For the story of First Amendment freedom is not only that government came to seem so strong that it did not need the law's protection against criticism; the story of First Amendment freedom is that the government came to seem so strong that it constituted itself as a menace to individual freedom, and that is why it had to be restrained from interfering with free speech and freedom of the press.
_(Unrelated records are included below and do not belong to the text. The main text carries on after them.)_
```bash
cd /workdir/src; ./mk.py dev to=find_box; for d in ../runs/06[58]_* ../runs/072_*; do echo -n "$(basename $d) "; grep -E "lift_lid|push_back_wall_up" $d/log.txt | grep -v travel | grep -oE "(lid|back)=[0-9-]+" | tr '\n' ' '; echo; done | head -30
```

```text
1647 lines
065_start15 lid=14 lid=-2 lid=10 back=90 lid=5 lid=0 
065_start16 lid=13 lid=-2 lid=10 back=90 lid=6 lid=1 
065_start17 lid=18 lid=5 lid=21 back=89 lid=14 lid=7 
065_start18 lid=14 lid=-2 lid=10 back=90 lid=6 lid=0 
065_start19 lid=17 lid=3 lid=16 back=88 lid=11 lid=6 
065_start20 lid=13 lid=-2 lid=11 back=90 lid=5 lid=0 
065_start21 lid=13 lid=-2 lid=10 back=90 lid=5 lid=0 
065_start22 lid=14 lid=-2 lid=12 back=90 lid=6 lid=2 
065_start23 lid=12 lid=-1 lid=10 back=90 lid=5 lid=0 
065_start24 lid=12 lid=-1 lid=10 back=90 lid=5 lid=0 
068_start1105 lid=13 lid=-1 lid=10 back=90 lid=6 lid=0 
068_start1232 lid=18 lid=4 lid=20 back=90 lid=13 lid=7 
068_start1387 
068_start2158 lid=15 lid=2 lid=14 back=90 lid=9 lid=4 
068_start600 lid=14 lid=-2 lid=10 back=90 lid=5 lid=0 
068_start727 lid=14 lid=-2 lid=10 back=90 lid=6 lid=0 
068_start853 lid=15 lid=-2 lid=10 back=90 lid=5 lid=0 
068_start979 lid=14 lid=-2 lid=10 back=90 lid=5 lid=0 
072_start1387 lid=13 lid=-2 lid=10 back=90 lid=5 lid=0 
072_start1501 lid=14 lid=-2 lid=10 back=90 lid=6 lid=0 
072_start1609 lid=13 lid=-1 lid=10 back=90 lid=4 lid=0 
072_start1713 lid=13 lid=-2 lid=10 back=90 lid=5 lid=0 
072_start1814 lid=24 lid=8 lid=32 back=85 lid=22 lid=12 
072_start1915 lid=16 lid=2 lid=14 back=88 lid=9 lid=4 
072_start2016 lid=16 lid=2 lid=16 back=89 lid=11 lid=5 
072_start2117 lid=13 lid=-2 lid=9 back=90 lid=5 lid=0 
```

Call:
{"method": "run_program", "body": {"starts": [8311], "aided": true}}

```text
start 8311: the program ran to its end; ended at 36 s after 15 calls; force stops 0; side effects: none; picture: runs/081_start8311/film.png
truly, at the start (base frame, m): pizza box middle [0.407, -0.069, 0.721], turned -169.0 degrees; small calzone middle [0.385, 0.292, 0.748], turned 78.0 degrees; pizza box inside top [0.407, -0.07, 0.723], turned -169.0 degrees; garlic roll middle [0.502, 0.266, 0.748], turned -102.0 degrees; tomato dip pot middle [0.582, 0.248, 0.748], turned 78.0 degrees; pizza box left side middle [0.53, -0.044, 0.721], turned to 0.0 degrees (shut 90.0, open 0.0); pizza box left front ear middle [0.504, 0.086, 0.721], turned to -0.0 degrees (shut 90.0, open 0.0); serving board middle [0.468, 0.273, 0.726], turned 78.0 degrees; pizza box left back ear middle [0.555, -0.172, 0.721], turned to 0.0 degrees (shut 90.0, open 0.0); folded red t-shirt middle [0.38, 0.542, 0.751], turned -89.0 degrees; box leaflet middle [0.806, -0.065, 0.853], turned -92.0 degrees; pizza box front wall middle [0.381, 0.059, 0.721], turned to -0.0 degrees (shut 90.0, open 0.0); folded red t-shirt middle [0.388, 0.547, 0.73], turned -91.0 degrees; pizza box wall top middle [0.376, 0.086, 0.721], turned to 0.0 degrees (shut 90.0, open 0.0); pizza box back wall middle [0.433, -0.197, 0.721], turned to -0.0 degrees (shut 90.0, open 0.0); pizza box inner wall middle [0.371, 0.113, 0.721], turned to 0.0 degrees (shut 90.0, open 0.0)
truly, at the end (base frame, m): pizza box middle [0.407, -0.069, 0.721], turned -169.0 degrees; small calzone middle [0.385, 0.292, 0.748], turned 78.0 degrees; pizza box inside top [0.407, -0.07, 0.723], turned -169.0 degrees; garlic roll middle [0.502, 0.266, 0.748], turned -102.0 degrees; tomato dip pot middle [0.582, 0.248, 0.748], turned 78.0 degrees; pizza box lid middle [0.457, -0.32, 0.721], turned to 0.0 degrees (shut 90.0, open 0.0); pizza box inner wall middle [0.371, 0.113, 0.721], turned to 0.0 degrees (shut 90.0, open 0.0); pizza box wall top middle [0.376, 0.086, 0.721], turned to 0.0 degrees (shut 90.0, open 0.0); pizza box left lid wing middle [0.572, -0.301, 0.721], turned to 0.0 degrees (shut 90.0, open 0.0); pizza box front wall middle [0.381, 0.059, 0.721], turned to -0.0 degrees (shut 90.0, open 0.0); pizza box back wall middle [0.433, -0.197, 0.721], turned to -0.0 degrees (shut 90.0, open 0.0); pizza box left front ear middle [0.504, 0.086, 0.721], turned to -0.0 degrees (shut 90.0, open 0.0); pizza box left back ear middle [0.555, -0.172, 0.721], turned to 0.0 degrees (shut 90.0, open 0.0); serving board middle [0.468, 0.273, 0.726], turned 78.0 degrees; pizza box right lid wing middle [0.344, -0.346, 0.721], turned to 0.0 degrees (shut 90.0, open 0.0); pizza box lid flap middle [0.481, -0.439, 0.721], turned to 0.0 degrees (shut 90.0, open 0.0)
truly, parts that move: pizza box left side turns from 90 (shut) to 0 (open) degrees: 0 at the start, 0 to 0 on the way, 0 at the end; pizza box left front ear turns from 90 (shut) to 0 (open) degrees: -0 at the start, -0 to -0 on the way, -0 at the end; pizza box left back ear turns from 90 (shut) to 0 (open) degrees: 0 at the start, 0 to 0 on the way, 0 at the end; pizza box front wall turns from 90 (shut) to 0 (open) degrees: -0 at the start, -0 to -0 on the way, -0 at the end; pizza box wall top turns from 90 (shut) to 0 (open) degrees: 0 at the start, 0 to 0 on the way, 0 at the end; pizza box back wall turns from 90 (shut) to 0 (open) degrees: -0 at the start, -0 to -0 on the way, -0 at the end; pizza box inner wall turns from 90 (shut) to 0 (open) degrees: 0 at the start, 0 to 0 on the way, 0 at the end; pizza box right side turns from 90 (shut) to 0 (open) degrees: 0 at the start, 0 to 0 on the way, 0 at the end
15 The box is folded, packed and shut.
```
That is how "those days" turned into "these days;" and in that "narrative of progress" we may find an approach to Scheer's question. The value of the First Amendment in "these days" ultimately resides in that "free marketplace of ideas" as defense against a government whose strength needs to be checked; and in these "right-now" days such checks are particularly important since the checks and balances within the workings of the Federal government have been both attacked and undermined by the Executive Branch. The problem is that the First Amendment has become almost as irrelevant as the Constitutional system of checks and balances, because the Executive Branch does not need to interfere "with free speech and freedom of the press" when it can direct its power to manipulate more directly that "marketplace of ideas" whose freedom becomes more of an illusion every day. Thus the media that provide the electorate with news of both their country and the rest of the world are free by virtue of the First Amendment but (in the spirit of the Social Contract of Jean Jacques Rousseau) are everywhere in chains forged by the machinations of the "power elite" (as C. Wright Mills called them) within and surrounding the White House.

Within this framework we may now return to the question in Scheer's first sentence. However, rather than resort to his rhetorically charged language, I would prefer my previous attempt to classify behavior that is undesirable or counterproductive as bad, malicious, or pathological. In that classification I distinguished between bad and malicious by associating the former with "childish," which is to say not particularly well informed or seriously intended. From that point of view, Americans are neither savage nor venal; they are just childish. They are childish because it is in the best interests of the media (and those who manipulate the media) to keep them in a perpetual infantile state (in the spirit of the popular hypothesis that a dog kept as a pet from the time of its birth remains, behaviorally, a puppy until the time of its death). Thus, the media are in chains forged by the government; and, in our perpetual childhood, we are then enchained by the media. It all comes down to "induced bad behavior," which, as Tony Judt recently observed, comes very close to the sort of banality that Hannah Arendt had tried to address in her study of the nature of evil. The irony is that this behavior has been induced under the Administration of a President who, through his faith-based ideology, has tried to present himself as the leading warrior against evil.